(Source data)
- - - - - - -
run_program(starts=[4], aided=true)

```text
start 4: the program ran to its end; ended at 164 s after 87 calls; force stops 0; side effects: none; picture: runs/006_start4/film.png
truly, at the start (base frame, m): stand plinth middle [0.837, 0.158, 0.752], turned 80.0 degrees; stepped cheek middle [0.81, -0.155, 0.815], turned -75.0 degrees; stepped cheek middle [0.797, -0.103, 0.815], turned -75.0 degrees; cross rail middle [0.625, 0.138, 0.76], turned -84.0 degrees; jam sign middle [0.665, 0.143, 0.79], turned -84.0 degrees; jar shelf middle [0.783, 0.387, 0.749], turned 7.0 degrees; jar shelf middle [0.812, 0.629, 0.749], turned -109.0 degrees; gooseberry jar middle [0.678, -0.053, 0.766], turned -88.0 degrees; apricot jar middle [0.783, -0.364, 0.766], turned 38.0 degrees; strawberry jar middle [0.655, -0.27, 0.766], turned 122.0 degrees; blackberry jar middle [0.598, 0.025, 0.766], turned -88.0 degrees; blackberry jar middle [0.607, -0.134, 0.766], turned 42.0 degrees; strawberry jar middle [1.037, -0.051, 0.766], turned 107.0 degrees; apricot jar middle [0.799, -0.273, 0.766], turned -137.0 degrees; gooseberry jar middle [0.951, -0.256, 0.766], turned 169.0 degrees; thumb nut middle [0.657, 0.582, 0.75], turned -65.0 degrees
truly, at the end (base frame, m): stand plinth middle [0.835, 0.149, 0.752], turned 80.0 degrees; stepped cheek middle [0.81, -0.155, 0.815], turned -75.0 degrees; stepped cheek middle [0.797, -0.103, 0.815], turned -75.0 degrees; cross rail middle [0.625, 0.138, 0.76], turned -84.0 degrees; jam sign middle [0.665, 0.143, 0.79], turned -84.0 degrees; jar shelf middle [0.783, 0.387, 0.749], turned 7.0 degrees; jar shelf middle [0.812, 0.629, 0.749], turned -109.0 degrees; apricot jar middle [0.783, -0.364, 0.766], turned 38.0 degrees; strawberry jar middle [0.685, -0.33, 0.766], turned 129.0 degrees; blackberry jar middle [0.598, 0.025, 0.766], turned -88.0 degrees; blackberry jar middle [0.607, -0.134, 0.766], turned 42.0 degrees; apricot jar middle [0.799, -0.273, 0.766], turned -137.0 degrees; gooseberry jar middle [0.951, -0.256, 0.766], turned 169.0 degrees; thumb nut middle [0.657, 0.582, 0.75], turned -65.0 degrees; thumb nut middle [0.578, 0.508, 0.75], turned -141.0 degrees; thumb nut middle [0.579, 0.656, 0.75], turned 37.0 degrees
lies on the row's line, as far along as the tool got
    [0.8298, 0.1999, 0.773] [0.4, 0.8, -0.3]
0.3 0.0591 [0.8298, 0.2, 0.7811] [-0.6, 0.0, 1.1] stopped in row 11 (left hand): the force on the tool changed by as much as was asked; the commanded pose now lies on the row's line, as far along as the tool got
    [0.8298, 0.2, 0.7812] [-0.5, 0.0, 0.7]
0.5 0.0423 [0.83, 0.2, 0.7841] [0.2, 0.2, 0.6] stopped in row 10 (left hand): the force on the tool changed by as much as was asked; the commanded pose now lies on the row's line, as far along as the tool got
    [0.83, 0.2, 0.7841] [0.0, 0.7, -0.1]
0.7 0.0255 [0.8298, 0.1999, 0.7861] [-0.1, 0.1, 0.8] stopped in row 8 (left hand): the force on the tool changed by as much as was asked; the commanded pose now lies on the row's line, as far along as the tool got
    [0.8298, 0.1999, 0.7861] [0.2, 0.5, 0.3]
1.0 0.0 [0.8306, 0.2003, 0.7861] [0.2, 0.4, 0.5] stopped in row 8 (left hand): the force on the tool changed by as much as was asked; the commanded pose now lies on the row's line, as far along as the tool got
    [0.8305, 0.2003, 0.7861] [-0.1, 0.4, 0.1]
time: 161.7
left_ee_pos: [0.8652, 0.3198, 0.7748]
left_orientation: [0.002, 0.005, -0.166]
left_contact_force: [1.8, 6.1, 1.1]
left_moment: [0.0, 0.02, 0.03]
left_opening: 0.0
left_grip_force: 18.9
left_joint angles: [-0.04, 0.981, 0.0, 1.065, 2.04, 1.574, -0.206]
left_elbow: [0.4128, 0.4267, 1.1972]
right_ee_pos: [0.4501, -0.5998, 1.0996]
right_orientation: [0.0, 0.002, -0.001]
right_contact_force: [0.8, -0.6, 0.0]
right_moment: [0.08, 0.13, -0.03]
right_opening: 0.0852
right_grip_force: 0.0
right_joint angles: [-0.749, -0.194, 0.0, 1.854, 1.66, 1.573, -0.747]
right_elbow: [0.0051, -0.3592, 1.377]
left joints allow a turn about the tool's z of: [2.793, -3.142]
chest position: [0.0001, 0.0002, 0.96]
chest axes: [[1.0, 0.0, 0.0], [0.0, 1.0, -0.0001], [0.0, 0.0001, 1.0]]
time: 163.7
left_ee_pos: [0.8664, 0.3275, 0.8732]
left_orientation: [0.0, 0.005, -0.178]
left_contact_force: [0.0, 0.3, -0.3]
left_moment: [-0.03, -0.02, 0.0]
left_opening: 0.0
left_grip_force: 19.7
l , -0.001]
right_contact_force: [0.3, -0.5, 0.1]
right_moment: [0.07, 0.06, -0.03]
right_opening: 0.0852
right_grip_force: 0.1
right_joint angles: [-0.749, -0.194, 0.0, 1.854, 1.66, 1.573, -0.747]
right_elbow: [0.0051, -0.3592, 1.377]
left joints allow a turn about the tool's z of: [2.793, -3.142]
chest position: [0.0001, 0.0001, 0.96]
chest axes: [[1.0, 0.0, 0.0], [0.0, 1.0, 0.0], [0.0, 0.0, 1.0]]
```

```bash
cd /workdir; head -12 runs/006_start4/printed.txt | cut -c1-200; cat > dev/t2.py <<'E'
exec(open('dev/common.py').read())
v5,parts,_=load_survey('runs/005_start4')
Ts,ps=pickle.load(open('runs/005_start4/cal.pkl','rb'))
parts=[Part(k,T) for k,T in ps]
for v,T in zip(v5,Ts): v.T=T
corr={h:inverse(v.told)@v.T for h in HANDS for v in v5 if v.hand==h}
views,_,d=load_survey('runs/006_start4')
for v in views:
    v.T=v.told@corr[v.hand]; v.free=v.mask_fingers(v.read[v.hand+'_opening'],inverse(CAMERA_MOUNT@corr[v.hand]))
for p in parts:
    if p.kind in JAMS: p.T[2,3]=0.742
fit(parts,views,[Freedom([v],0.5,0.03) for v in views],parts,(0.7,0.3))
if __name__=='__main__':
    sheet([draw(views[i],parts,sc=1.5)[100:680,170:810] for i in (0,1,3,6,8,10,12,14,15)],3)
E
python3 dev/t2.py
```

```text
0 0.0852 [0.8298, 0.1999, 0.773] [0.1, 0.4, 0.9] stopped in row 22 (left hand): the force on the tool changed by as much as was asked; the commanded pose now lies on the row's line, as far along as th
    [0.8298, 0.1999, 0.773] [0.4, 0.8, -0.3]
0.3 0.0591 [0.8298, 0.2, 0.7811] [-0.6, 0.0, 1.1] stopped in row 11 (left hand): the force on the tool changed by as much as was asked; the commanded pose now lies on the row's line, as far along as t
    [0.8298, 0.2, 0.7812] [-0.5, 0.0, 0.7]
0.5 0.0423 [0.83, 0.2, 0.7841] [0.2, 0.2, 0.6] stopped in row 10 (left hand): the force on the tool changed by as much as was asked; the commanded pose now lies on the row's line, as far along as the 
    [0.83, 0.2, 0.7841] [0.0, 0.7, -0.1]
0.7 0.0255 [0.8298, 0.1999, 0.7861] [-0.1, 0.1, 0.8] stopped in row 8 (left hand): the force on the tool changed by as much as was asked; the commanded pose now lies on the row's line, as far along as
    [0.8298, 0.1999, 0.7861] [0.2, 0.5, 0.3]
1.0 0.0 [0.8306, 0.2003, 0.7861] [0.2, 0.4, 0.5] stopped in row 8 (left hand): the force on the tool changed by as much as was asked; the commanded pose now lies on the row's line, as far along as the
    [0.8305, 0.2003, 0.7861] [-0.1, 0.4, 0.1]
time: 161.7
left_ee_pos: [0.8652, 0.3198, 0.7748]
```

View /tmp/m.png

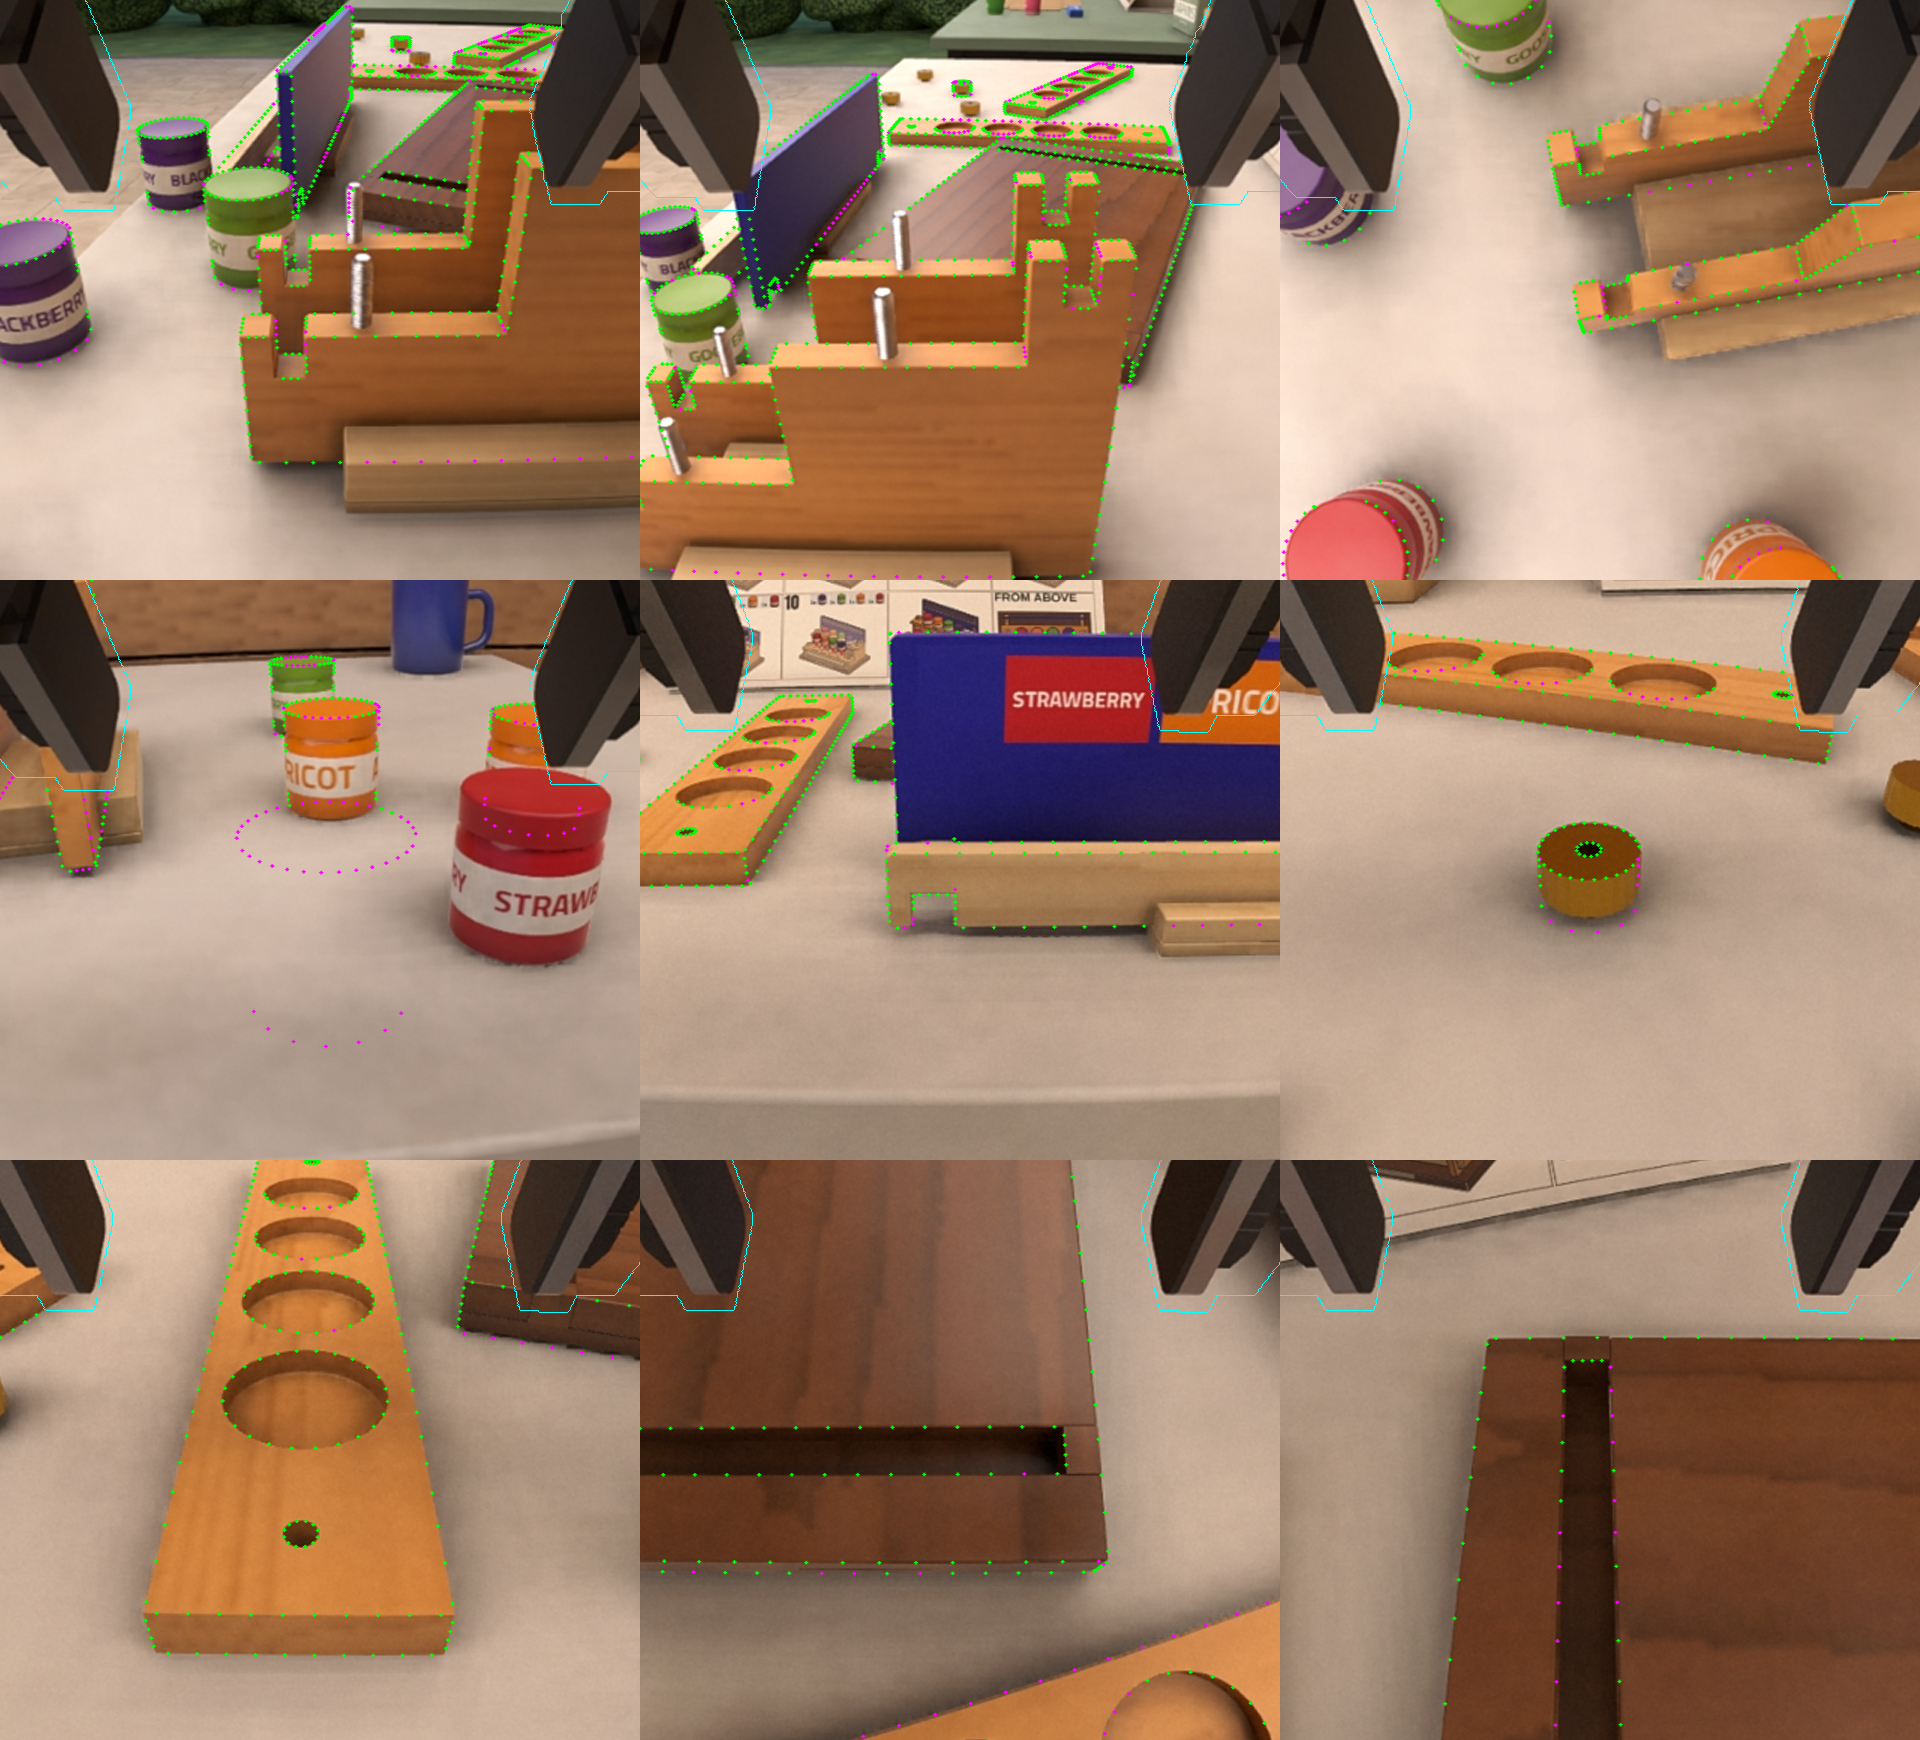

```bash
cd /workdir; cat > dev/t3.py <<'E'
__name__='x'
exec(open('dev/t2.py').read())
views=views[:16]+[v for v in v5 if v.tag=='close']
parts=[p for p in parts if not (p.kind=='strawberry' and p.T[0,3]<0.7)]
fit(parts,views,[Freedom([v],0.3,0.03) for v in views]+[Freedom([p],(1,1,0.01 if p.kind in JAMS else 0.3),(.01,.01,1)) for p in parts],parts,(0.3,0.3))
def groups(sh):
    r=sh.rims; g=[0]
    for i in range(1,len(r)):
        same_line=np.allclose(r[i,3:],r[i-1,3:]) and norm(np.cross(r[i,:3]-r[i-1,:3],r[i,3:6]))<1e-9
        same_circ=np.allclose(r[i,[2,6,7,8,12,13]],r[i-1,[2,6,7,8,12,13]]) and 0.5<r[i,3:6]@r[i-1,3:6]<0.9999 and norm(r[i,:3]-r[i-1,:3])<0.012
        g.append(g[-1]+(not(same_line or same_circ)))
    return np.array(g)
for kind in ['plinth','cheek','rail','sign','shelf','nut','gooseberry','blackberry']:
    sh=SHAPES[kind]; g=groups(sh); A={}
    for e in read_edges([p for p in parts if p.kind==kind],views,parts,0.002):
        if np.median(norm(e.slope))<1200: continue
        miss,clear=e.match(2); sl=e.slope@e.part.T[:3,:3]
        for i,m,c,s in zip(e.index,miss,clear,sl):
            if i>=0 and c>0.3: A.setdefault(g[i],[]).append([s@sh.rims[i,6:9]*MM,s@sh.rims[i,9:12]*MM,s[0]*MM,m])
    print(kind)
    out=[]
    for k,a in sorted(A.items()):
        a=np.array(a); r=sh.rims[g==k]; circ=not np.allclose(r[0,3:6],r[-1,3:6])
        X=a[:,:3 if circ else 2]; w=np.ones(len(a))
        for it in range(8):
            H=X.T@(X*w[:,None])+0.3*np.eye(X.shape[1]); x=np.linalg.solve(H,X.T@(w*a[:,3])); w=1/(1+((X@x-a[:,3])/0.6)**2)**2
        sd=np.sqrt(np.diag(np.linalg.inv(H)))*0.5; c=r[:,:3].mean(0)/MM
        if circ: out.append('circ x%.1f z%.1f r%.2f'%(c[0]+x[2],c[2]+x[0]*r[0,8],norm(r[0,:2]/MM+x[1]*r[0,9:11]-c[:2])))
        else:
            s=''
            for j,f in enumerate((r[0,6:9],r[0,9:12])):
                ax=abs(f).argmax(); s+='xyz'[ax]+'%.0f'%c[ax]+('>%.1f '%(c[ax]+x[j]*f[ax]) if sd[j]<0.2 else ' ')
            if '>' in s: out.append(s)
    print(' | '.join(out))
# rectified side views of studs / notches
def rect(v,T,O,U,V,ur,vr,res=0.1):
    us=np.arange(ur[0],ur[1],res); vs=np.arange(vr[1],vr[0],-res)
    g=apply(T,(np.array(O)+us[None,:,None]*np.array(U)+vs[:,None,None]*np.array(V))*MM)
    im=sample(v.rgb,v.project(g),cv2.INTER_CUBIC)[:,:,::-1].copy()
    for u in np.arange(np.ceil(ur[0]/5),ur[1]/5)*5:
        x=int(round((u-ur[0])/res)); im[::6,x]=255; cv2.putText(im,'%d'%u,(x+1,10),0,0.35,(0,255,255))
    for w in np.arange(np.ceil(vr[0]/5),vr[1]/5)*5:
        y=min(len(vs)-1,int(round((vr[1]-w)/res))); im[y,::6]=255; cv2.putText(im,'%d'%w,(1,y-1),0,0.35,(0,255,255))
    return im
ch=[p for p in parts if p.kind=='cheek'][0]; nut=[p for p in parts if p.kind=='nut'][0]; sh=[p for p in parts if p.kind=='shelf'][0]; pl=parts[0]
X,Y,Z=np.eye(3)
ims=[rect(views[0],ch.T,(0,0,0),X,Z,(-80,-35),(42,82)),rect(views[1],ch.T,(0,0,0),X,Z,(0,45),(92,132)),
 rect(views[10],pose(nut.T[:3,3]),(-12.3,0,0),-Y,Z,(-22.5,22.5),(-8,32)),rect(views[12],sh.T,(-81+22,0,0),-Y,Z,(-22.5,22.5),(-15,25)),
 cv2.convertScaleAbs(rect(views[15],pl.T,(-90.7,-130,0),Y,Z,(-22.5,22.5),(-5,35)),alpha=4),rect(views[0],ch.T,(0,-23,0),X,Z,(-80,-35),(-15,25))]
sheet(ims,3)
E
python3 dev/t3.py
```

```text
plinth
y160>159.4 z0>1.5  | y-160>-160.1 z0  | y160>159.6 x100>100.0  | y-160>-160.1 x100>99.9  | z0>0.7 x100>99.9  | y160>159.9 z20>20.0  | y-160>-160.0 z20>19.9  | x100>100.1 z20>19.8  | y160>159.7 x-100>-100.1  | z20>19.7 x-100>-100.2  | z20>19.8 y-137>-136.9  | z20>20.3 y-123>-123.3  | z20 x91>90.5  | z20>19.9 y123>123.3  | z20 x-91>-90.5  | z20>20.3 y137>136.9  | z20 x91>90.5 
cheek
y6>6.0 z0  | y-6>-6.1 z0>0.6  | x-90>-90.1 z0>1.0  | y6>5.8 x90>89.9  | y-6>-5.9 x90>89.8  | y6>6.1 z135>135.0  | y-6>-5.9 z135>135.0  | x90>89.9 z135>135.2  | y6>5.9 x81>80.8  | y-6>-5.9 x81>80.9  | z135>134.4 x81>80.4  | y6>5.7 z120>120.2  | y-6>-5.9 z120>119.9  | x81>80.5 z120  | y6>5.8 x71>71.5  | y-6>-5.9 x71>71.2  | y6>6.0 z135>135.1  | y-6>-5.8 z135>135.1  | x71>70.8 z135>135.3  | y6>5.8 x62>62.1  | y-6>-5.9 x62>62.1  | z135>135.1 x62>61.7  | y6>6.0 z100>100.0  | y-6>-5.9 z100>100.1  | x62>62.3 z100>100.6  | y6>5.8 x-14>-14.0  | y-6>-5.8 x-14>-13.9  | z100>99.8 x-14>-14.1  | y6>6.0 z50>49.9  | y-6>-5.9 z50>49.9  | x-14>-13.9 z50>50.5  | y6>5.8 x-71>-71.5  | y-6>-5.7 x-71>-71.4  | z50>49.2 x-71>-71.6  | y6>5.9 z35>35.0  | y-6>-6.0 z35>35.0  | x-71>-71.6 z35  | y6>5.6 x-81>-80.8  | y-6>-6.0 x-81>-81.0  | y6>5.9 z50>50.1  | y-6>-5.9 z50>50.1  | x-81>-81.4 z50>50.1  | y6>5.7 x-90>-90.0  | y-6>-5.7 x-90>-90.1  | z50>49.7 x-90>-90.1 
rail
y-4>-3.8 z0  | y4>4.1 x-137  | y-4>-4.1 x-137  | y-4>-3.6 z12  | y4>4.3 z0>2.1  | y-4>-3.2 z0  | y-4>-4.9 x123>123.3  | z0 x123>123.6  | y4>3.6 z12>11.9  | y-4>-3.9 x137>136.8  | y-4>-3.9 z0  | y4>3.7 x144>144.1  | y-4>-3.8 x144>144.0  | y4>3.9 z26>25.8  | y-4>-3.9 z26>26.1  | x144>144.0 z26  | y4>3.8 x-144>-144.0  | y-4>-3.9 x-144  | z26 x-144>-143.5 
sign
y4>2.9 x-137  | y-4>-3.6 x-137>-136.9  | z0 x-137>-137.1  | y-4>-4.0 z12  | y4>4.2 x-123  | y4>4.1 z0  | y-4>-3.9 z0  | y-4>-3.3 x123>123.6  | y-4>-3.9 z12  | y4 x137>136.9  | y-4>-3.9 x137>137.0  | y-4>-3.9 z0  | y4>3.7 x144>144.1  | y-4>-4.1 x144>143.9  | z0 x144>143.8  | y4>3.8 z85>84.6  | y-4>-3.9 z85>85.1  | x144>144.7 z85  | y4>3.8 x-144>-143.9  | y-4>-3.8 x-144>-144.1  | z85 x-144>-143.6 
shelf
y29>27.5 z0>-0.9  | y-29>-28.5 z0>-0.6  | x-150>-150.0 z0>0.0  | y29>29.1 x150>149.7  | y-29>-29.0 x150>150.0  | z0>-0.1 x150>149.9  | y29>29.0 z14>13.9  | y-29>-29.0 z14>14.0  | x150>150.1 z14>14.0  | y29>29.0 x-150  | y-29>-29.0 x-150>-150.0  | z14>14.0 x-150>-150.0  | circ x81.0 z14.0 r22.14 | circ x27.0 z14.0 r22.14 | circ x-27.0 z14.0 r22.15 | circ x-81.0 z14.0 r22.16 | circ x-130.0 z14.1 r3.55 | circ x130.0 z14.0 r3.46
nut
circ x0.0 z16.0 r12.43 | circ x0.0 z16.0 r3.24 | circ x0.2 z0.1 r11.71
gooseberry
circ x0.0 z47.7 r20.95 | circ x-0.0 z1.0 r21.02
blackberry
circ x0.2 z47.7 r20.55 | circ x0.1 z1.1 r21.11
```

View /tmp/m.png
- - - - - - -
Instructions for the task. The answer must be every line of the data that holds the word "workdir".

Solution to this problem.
cd /workdir; head -12 runs/006_start4/printed.txt | cut -c1-200; cat > dev/t2.py <<'E'
cd /workdir; cat > dev/t3.py <<'E'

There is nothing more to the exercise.